Mothers whose fetus is diagnosed with intrauterine growth restriction by ultrasound can use management strategies based on monitoring and delivery methods. One of these monitoring techniques is an umbilical artery Doppler. This method has been shown to decrease risk of morbidity and mortality before and after parturition among IUGR patients.
Time of delivery is also a management strategy and is based on parameters collected from the umbilical artery doppler. Some of these include: pulsatility index, resistance index, and end-diastolic velocities, which are measurements of the fetal circulation.

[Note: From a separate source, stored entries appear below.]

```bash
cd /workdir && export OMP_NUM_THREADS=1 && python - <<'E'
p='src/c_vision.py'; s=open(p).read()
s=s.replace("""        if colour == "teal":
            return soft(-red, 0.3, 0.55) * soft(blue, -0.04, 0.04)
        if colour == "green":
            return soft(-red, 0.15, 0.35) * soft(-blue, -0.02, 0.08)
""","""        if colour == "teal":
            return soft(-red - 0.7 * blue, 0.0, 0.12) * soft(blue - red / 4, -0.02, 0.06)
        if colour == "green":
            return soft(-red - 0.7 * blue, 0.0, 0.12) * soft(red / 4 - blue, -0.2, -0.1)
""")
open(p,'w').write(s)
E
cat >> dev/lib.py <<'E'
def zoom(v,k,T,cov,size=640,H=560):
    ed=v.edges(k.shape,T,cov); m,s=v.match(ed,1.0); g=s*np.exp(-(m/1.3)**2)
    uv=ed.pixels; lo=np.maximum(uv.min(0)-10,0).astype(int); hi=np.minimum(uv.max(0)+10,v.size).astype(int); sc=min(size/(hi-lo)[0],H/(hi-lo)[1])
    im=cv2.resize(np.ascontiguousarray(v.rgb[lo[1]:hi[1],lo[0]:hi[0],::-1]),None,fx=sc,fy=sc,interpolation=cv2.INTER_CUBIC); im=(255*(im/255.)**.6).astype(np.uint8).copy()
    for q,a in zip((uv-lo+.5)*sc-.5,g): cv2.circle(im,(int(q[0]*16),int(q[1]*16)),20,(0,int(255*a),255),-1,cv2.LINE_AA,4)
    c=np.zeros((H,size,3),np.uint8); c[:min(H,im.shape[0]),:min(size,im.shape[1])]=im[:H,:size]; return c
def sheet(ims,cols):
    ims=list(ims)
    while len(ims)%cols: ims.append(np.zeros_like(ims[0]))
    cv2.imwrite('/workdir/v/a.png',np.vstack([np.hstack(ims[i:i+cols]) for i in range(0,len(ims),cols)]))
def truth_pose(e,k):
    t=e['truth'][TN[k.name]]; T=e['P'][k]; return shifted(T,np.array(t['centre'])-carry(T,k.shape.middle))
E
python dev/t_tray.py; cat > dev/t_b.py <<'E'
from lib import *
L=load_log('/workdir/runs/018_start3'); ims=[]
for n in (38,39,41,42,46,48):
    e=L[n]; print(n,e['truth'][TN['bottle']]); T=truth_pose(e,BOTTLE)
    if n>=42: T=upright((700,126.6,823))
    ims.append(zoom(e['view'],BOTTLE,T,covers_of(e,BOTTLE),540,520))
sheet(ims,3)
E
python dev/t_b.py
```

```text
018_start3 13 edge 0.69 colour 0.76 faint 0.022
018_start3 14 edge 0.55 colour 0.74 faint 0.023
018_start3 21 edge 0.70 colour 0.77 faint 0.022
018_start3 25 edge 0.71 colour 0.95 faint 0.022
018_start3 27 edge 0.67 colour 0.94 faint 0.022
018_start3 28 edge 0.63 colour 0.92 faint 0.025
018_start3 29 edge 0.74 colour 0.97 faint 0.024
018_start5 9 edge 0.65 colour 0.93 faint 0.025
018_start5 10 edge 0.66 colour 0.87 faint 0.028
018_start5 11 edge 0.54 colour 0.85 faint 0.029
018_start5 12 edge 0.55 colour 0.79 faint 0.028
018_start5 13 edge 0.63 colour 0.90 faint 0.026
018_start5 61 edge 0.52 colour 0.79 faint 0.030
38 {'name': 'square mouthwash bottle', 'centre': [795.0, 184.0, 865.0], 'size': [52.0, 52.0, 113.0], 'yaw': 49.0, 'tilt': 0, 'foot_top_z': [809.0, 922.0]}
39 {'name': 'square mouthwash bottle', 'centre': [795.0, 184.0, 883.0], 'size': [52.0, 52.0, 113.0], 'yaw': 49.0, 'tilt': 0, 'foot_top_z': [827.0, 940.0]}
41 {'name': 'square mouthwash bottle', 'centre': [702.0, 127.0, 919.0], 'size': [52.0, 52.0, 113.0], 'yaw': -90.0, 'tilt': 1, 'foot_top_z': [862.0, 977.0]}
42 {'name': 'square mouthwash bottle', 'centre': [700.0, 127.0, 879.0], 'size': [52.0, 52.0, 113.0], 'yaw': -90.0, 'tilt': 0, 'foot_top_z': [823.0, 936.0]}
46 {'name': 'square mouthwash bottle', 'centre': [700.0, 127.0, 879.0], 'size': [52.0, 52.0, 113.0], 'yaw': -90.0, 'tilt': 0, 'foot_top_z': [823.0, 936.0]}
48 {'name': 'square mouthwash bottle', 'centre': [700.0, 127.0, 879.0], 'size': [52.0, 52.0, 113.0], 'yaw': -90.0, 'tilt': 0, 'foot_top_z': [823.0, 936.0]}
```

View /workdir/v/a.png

Drugs used during pregnancy can have temporary or permanent effects on the fetus. Anything (including drugs) that can cause permanent deformities in the fetus are labeled as teratogens. In the U.S., drugs were classified into categories A, B, C, D and X based on the Food and Drug Administration (FDA) rating system to provide therapeutic guidance based on potential benefits and fetal risks. Drugs, including some multivitamins, that have demonstrated no fetal risks after controlled studies in humans are classified as Category A. On the other hand, drugs like thalidomide with proven fetal risks that outweigh all benefits are classified as Category X.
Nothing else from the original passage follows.